N’appartenir, Karim Miské-

Africultures. N’appartenir, est un livre sur vos appartenances et leur déconstruction.
Karim MiskéJ’ai commencé une première version quand je terminais le documentaire Musulmans de France en 2009. Il y avait le débat sur l’identité nationale, je commençais un peu à péter les plombs comme pas mal de gens. J’avais besoin de donner non seulement ma réponse à cela, mais surtout trouver comment parler de soi, sans faire de l’auto fiction. Je voulais faire un texte littéraire ; essayer de ne raconter que ce qui a un sens par rapport au propos. L’enjeu était là ; raconter quelque chose d’hyper personnel, qui est aussi douloureux, tout en laissant la place au lecteur. Qu’il puisse y regarder d’autres choses qui lui appartiennent. C’était vraiment l’idée ; développer ce concept de N’Appartenir, en positif, qui soit une prise de position et de place dans la société et de faire que tout et chacun puisse le prendre pour lui. Quelles que soient les origines, les trajectoires, il y a toujours un moment où on n’entre pas dans le cadre et où on ne rentre pas dans l’identité qu’on nous assigne.
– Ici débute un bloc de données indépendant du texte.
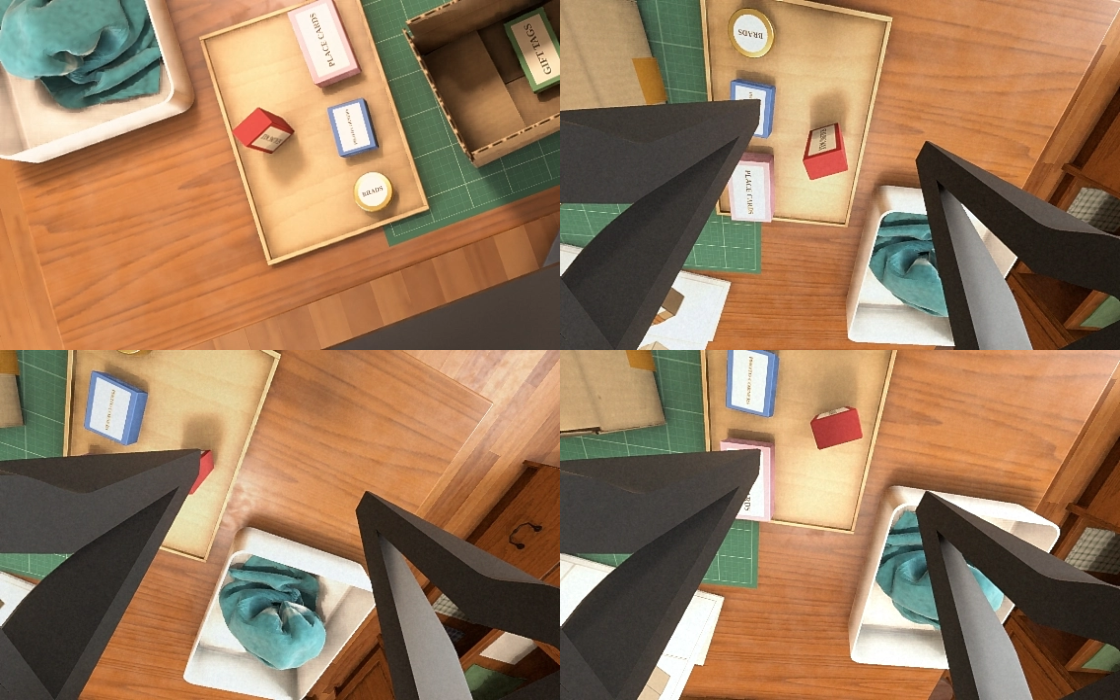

N’appartenir est en effet un texte littéraire et une ode à la littérature…
… le seul pays possible. J’ai joué dans N’appartenir avec l’idée d’utopie dans laquelle j’ai grandi. J’aime bien l’idée de proposer une utopie qui ne peut pas exister. La littérature serait cela. Dans Fahrenheit 451, (Bradbury, puis Truffaut) la montrent comme existant. Mais c’est évident que ça ne va jamais devenir un pays, un pouvoir. La littérature est juste une forme de résistance ultime de l’humanité qui essaie de préserver quelque chose. L’art c’est cette utopie qui ne peut pas se réaliser, mais qui est juste l’humanité. C’est l’espace de la résistance, de l’humain, du cosmique, de la transcendance, on y met ce qu’on veut.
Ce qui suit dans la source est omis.